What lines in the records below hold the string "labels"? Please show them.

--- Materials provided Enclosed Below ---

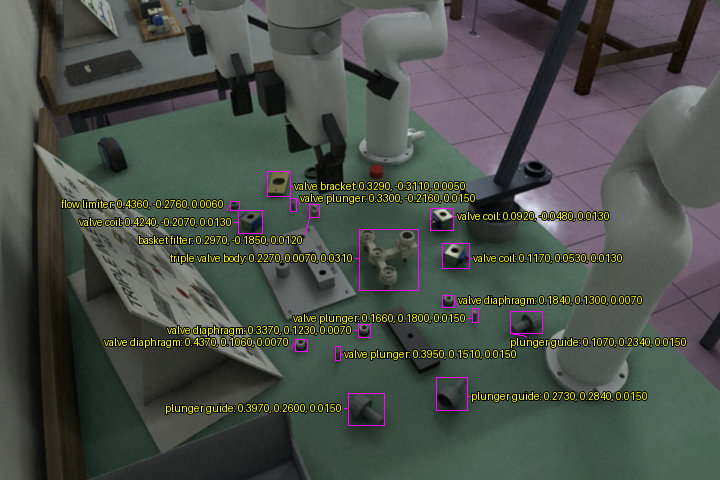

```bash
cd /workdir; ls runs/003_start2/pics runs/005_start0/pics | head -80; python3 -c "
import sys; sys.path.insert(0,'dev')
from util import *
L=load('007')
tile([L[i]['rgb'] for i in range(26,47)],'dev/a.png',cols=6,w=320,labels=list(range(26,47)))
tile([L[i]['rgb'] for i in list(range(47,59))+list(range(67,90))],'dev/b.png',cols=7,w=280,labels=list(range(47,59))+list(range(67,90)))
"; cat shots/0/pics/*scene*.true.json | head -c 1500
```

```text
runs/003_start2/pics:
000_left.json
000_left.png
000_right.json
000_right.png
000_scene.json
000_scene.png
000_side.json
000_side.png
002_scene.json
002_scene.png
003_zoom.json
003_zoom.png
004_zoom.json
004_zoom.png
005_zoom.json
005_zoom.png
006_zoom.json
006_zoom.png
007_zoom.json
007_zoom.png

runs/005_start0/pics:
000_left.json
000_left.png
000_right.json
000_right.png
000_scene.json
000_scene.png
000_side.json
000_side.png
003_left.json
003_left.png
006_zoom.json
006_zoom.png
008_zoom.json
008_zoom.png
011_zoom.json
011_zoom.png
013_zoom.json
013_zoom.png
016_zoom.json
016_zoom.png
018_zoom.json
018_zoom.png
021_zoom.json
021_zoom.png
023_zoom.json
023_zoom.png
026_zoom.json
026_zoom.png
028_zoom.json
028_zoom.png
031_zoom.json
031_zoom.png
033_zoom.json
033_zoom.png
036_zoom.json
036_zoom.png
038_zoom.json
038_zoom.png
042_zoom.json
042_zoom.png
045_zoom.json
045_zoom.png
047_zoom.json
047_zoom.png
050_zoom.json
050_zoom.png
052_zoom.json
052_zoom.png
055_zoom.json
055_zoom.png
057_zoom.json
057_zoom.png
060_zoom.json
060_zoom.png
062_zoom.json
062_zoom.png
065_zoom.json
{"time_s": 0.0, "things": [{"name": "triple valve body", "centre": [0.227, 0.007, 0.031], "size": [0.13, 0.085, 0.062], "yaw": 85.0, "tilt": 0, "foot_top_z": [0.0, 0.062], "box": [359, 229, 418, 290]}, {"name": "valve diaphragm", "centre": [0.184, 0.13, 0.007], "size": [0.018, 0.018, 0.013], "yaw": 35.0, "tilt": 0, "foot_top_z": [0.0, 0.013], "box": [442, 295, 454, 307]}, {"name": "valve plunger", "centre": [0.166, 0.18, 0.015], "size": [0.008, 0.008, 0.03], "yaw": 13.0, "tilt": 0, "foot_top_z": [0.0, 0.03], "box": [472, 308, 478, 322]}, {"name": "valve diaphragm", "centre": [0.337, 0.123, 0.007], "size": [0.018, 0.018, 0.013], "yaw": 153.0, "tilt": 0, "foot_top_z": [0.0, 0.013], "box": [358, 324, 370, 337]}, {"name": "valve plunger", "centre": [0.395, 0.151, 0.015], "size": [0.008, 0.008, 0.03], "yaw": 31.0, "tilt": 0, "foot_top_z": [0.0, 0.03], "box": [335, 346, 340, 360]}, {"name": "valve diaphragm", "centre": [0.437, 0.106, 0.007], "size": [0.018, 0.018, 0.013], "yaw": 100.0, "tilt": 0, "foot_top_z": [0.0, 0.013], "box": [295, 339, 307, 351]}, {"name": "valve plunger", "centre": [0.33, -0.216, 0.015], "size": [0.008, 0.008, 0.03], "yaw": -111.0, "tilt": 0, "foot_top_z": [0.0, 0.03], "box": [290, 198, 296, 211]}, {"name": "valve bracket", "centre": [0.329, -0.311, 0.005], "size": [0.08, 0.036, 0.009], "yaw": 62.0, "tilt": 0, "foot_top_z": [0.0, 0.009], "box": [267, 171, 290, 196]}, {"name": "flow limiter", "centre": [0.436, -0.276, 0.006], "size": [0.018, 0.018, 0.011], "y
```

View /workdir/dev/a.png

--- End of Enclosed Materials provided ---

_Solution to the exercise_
tile([L[i]['rgb'] for i in range(26,47)],'dev/a.png',cols=6,w=320,labels=list(range(26,47)))
tile([L[i]['rgb'] for i in list(range(47,59))+list(range(67,90))],'dev/b.png',cols=7,w=280,labels=list(range(47,59))+list(range(67,90)))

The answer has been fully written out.